Why Does the Internet Love Ron Paul?

A Posts entry from Friday, May 11, 2007

5:35 PM

So there’s been a lot of Internet buzz about 2008 Republican presidential hopeful Ron Paul. U.S. News recently published an article titled Ron Paul’s Online Rise, which mentions his status as the #1 searched term on popular blog syndication website, Technorati. I’ve read a lot of other news stories about this phenomenon, but none of them have asked a rather interesting (at least to me) question: why does the Internet love Ron Paul?

o_rly_200x183shkl.jpgThe Internet is a great conduit for transmitting memes thanks to its speed and large user base. A meme, as defined by Richard Dawkins, is a unit of cultural information that can be spread from person to person much like a gene, which it’s essentially analagous to. Sometimes memes rise without any rhyme or reason, but in some cases, upon further inspection, the underlying reasons for why they take shape and form memeplexes are actually somewhat obvious.

Libertarianism is a good example of an Internet memeplex with an obvious explanation. Tech-savvy people seem to be inexplicably drawn to its superrational model of absolute, decentralized personal freedom. This is because the Internet rewards introverted thought and behavior, which is a central pillar of Libertarianism and its evil, Down syndrome-affected spawn, Objectivism. Internet Libertarians are generally the only type of people who have the will and endurance to engage in lengthy and inane online debates (see: any YouTube video or Digg post) and their hope for victory is sustained by their unrelenting e-hubris and the army of trolls who strongly identify with their ultimately shallow, selfish logic. While these groups of people tend to be small in number, they’re vocal enough to decidedly shape the discourse on many popular social bookmarking and news/blog syndication websites, such as Digg, Technorati and Newsvine.

As a meme spreads, it can often propogate itself like a virus, acting as an independent life-form which continues to get passed on, even at the expense of its host. The so-called “selfish meme” is evident in how Libertarianism spreads through the Internet. The appeal of viewing society as a logic puzzle rather than a complex system, reducing even the most complicated, abstract ideas into mundane modal statements, is a fairly compelling one, especially for people who spend a large amount of their time arguing on Internet forums and reading Slashdot.

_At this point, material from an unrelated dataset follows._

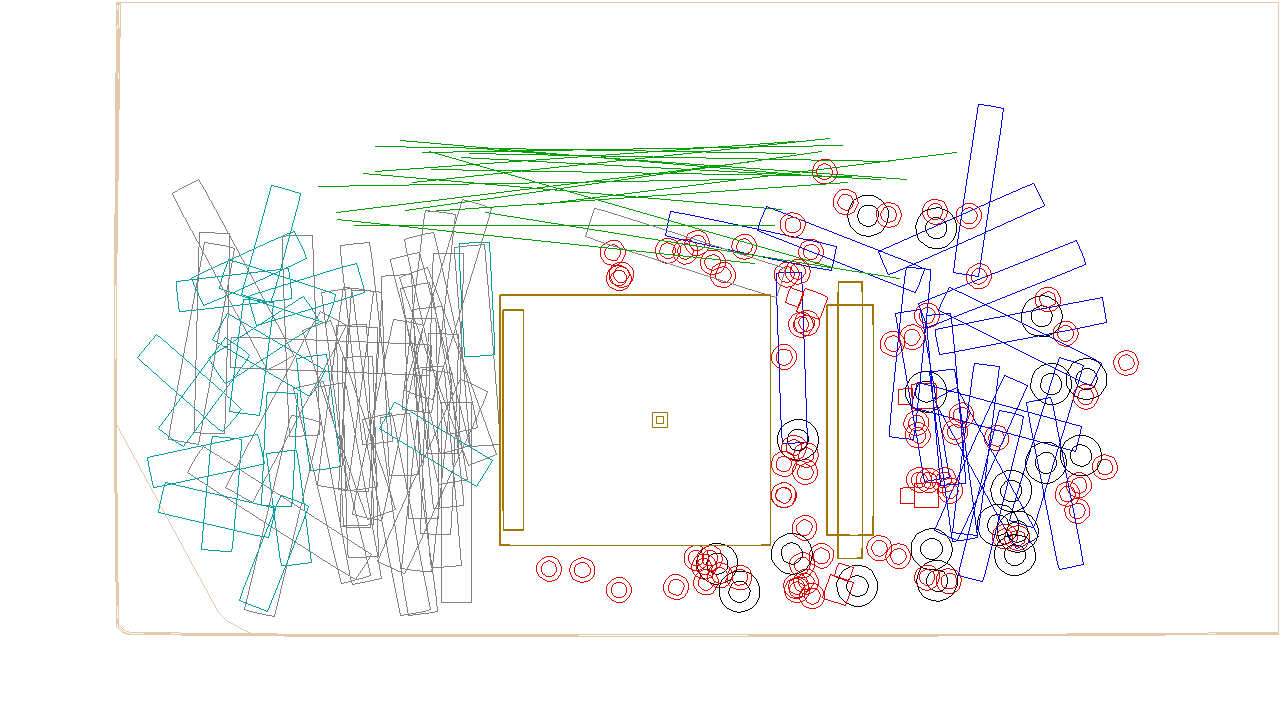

The world would be a much happier and safer place if all problems could be solved by “debugging” them, so to speak, or by simply answering any perplexing moral, ethical, political or philosophical quandry that has no easy answer with pre-packaged Libertarian rhetoric (which typically places them as heirs of the American Revolution by using phrases like “original intent” and “freedom-loving”). This eliminates the need for actual understanding and replaces it with evangelized, Pavlovian response mechanisms that turn groups of individuals into cogs in a machine, operating like the very code some of them write (typically the slightly more educated ones). They then flood the Internet in droves, endorsing candidates like Ron Paul (the meme within the memeplex of ideology) who preach to the choir of free-market, free-state ideologues, and reap the virtual rewards, like this retarded YouTube video below:

Thankfully, as Wonkette reminds:

We probably gave him one of the coveted Wonkette presidential endorsements, too, but Internet buzz rarely translates into anything in real life, as the nation learned from the tragic failures of Ned Lamont and Snakes On a Plane.

2 Comments

Concerned

umm… what exactly makes that video “retarded”? was its mother drinking heavily while she was pregnant with it? Did it recently respond poorly to some kind of vaccination? Ron Paul has alot of support online because heavy online newsers are usually well informed and can think for themselves.

Dustin Dollar

Anyone who doesn’t at least respect the Libertarian view point should study more history.